Payments company Paysafe is seeking to nix a stockholder lawsuit concerning the steep decline in its share price in 2021.
On July 15, 2024, Paysafe Limited f/k/a Foley Trasimene Acquisition Corp. II, Philip McHugh and Ismail Dawood, filed a motion to dismiss the Consolidated Amended Complaint (CAC) with prejudice pursuant to Rule 12(b)(6) of the Federal Rules of Civil Procedure. The relevant documents, seen by FX News Group, were submitted at the New York Southern District Court.

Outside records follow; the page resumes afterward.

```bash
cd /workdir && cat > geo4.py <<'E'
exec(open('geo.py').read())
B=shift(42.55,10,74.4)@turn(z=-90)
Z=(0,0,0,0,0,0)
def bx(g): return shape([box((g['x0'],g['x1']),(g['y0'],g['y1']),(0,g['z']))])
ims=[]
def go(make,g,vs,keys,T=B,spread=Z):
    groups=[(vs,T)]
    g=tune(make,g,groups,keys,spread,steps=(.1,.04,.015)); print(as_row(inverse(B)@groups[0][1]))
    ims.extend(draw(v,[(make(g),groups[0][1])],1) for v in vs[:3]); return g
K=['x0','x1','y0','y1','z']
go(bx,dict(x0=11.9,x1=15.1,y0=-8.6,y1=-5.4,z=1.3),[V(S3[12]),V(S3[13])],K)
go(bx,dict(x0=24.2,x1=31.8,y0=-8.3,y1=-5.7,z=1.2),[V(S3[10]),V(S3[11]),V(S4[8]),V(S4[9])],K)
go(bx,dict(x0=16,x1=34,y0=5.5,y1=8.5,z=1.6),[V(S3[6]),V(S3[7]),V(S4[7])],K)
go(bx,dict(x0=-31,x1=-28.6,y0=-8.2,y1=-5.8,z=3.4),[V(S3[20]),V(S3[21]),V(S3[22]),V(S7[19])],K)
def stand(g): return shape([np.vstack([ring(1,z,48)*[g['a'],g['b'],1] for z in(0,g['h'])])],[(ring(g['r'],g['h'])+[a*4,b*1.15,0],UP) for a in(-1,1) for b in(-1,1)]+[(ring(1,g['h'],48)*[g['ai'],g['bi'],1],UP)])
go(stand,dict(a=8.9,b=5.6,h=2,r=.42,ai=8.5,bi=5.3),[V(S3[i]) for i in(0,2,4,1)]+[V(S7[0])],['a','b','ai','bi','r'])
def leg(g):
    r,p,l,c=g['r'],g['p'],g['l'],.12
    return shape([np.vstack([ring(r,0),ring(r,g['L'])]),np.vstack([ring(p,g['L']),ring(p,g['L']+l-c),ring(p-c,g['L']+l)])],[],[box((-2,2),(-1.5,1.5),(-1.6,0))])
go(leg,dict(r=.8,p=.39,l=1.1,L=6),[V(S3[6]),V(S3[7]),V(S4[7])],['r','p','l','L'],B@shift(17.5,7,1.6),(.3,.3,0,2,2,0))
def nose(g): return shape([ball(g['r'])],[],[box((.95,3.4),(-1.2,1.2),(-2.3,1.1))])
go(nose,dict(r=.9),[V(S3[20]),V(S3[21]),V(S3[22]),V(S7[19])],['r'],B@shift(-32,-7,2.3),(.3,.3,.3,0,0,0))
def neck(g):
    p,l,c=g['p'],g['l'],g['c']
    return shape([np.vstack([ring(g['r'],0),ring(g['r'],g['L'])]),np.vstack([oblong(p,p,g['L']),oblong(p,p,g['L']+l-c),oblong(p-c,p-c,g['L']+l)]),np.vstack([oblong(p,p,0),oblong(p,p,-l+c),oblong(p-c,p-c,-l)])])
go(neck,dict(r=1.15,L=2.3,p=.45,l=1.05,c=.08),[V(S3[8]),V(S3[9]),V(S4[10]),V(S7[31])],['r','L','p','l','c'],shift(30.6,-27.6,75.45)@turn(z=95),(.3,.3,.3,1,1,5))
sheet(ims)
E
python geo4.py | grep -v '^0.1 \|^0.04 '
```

Paysafe offers a suite of payment processing services, including digital wallet and e-cash services, to businesses and consumers. Its digital wallet and e-cash services specifically position it as a key player in the iGaming industry—which encompasses multiple forms of online gaming.
In the second half of 2021, Paysafe faced headwinds which were driven in part by seasonality as COVID lockdowns ended in certain markets and fewer people engaged in iGaming during the summer months, and in part by softness in the European market as a result of regulatory changes which affected the iGaming industry.
As is particularly relevant here, Germany passed legislation, known as the Fourth Interstate Treaty on Gambling (the “German Regulations”), which was announced in March 2020 and took effect on July 1, 2021. Among other changes, the German Regulations introduced a €1,000 cross-operator monthly deposit limit for iGaming players. Paysafe disclosed the regulations and the risks associated with regulatory changes to the market.
Faced with these headwinds, Paysafe announced in August 2021 that it was reducing guidance for the third quarter, and in November 2021 announced that it had missed third quarter guidance.
As alleged in the Complaint, Paysafe’s stock price declined following each of these announcements. Plaintiffs brought securities fraud claims on the basis that Paysafe’s disclosures concerning the German Regulations must have been insufficient. The plaintiffs bring securities fraud claims based on the theory that Defendants knew, but omitted from their disclosures, that the cross-operator monthly deposit limit was likely to have a significant, negative impact on Paysafe’s business.
According to Paysafe, Plaintiffs’ claims must fail for several reasons.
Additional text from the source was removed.